Year 5 / Book 16: Hell’s Gate


16) Hell’s Gate by Laurent Gaudé

So this is a strange and intriguing novella by Prix Goncourt-winning French novelist Laurent Gaudé – it starts out with a sort of fairly standard-ish character on something of a mission to avenge someone or something. It turns out the death he is seeking to avenge is, well, his own – and we are soon flash-backing to the moment when he is caught as a child in crossfire between some mafia gangs. The pain and anguish from that divides his parents who cannot come to terms with what has happened – nor find any sense of closure (the father, a taxi driver, can’t follow through on killing the man responsible); and soon the mother, Guiliana, leaves the city and town altogether.

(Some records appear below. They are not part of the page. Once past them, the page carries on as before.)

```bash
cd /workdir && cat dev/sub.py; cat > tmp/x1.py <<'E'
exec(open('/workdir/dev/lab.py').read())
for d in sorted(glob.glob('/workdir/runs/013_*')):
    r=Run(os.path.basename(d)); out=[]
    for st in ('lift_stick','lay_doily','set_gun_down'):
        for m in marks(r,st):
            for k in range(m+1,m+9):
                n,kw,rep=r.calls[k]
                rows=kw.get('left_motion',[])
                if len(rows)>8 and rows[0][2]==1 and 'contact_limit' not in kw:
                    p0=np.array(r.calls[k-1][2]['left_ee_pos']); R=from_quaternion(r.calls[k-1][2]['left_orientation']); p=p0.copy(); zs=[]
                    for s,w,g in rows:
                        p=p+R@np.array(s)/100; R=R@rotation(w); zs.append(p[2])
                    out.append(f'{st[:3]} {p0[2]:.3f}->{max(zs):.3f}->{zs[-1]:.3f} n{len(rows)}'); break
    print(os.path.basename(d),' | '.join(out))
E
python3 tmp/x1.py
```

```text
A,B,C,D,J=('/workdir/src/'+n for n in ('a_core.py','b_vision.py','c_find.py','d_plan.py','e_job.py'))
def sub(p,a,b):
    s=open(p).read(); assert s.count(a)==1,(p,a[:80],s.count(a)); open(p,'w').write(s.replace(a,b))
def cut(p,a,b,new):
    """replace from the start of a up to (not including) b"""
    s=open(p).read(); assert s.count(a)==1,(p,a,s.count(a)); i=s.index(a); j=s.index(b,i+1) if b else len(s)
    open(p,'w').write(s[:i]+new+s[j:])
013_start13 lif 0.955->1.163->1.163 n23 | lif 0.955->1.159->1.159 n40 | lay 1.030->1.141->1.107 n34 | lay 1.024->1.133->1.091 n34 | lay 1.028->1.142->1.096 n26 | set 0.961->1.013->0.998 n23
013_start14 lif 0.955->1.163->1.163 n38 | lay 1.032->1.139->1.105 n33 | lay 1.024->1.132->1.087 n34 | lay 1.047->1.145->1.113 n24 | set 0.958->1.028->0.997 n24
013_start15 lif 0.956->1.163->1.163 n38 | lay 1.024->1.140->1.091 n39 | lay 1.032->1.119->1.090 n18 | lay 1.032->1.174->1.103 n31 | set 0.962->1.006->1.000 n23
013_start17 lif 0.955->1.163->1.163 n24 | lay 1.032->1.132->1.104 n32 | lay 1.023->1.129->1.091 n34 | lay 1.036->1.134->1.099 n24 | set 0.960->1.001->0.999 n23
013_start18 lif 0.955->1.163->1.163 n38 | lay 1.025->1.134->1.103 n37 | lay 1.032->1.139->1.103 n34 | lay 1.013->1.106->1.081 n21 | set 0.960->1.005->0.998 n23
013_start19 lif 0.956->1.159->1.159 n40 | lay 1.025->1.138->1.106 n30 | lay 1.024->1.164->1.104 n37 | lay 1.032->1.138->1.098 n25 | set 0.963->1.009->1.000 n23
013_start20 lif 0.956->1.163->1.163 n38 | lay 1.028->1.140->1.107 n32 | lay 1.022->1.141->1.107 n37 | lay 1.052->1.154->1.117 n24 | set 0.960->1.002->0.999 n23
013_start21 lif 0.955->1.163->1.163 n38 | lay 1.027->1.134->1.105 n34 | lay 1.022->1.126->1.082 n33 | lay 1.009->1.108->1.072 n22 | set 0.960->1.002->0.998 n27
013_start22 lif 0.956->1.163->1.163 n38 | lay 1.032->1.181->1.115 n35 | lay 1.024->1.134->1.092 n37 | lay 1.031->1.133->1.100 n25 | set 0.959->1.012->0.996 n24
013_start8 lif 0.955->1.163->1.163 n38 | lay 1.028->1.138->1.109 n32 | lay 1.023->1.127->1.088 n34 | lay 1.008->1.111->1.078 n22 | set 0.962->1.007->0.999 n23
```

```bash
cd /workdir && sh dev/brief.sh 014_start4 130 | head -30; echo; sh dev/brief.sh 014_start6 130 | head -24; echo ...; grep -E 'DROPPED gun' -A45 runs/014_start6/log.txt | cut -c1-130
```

As the novel keeps flashing between 1980 (the year of the killing) and 2002 (the year of the revenge mission), things start to become a bit clearer – and if they don’t, then the book’s title should give you a bit of a clue. The taxi-driving dad Matteo somehow hooks up with a professor, a café owner, a transvestite-prostitute and a maverick priest  – and between them they know of a way to get his son Pippo back….

Which as you might expect, involves them going (quite literally) to Hell and back. The scenes from the Underworld are amongst the best in the book, actually, and pretty powerful – matched only for power by the very real sense of a mother’s grief for her child earlier on in the book. Having become a little bored with the book mid-way through, these scenes held me gripped and they felt as ‘real’ as any other evocations of the after-life I’ve read.

All in all, it’s a strange book partly because it is a mix of genres: a crime-revenge meets after-life exploration meets marriage-breakdown combo. As a result, I do think it’s a bit uneven and the shifts around can be disconcerting and break up the novel unhelpfully. But there is something strangely memorable here too: the grief and remorse of Matteo & Guiliana is palpable, the escape from the depths thrilling and terrifying, and some of the philosophising moving this beyond a narrative-by-numbers. Gaudé can really write – and it makes me want to try some of his other work, to see if his skills are more effectively and consistently put to use.